Introduction:
TL/DR: Parental leave is a predictable, high-impact transition point; in patient-facing, shift-based teams, it’s also one of the most fragile. Our survey with The Health Management Academy surfaces practical and budget-friendly actions leaders can take right now to reduce coverage stress, enable safe re-entry, and improve retention.
Parental leave is one of life’s most profound transitions, filled with joy and exhaustion. For healthcare professionals with patient-facing responsibilities, the challenges are often amplified by shift work, unpredictable hours, physical demands, and systems that haven’t evolved as quickly as those in other industries.
For nurses, this transition is especially common: a majority are female of reproductive age, making parental leave routine in many workplaces. Amid an ongoing nursing shortage, every departure and return affects team morale, staffing, and patient care.
While research specific to nurse retention following parental leave is limited, existing data paints a concerning picture. Nearly 46% of nurses between ages 31 and 40 who are not currently working cite “family obligations” as the primary reason for leaving the workforce.
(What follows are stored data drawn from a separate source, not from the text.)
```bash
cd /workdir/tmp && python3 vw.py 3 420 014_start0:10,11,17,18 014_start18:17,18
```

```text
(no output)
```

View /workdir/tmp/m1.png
And for those who stay, studies show that nurses who take parental leave experience significantly slower career progression than their childless male counterparts— even five years after the child birth.
These realities highlight the need for systems that not only accommodate parental leave but actively support nurses, protecting their well-being, careers, and workforce stability. The good news? The solutions are within reach and modest, well-designed interventions can have outsized impact.
Published by Michelle Yu, CEO, Josie
What We Heard from Nurse Leaders and Staff
In June 2025, our team at Josie conducted a survey (n = 52) with nurse leaders to better understand challenges and opportunities in supporting staff through parental leave. Participants reflected on both their leadership experiences and, where applicable, their own parental leave. Our results, including anonymized quotes, survey data, and suggested actions steps are summarized below.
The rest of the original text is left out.